Protocolo de inclusión en parafina
científicos separar el etanol usando xileno. Después usan cera de parafina fundida para retirar el xileno. Para microscopía óptica , las secciones de parafina son generalmente de cinco micras de espesor. La cera de parafina no es lo suficientemente duro para cortes más delgados . Los científicos rehidratar el tejido mediante el uso de xileno primero , a continuación, etanol . Luego enjuague la muestra biológica con agua destilada para evitar la contaminación.
Fijación
tejidos embebidos en parafina suelen ser fijos utilizando formalina tamponada neutra , que es la versión comercial de formaldehído . Esto incluye paraformaldehído y metanol , que impide que el formaldehído de la conversión en ácido fórmico . Tejidos en rodajas finas necesitan 48 horas de fijación a temperatura ambiente para histología óptimo , que es el estudio de la anatomía microscópica . De lo contrario , el tejido se endurece y se vuelven frágiles . Antes de la transformación, el tejido se almacena normalmente en el 70 por ciento de etanol a una temperatura de 4 grados centígrados.
Parafina Procesadores
Los científicos a menudo utilizan los procesadores de parafina para enviar el tejido a través de baños que deshidratan gradualmente el material antes de parafina caliente puede entrar a través de los tejidos. Los científicos corren el procesador durante la noche.
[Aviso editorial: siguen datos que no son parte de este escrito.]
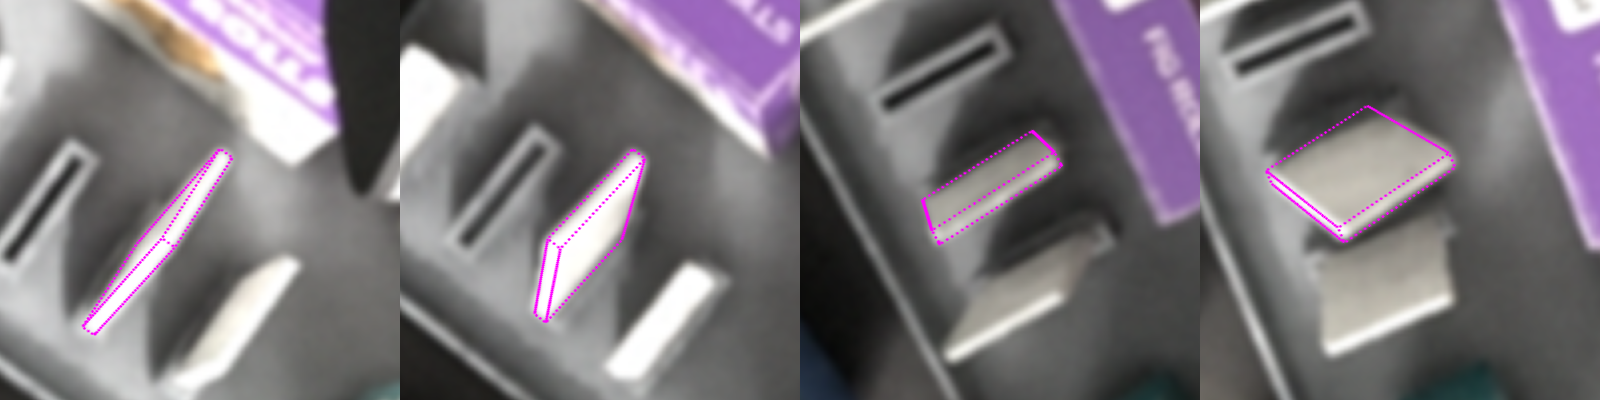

El procesador sólo calienta el tejido para un cierto periodo de tiempo dependiente sobre el tejido para que no se convierta en dura y frágil . El procesador utiliza un vacío que acelera la penetración de la parafina y elimina las burbujas de aire . Una vez procesados , los tejidos se almacenan en casetes a temperatura ambiente .
Fusión de la cera
La parafina se funde durante una hora antes de añadir el tejido . El casete conjunto se coloca en un baño de parafina 65 grados Celsius durante 15 minutos . Un disipador de calor de aluminio frío enfría la cera de parafina durante 20 minutos. Cuando las grietas de cera o los tejidos no están alineados correctamente, el científico se derrite la parafina y se repite el proceso.
Corte
Al seccionar los tejidos , el científico se el baño de agua a 35 a 37 grados Celsius. El agua es fresca y desionizada. Los bloques se colocan boca abajo en un bloque de hielo o disipador de calor durante 10 minutos. Una cuchilla corta el bloque en secciones. Dos problemas que pueden ocurrir son pobres ribboning y especímenes fragmentación . Cuando el fragmento de especímenes , el agua está demasiado caliente. Si el bloque no CINTA bien, debería poner de nuevo en el bloque de hielo y reafirmar la cera antes de comenzar de nuevo.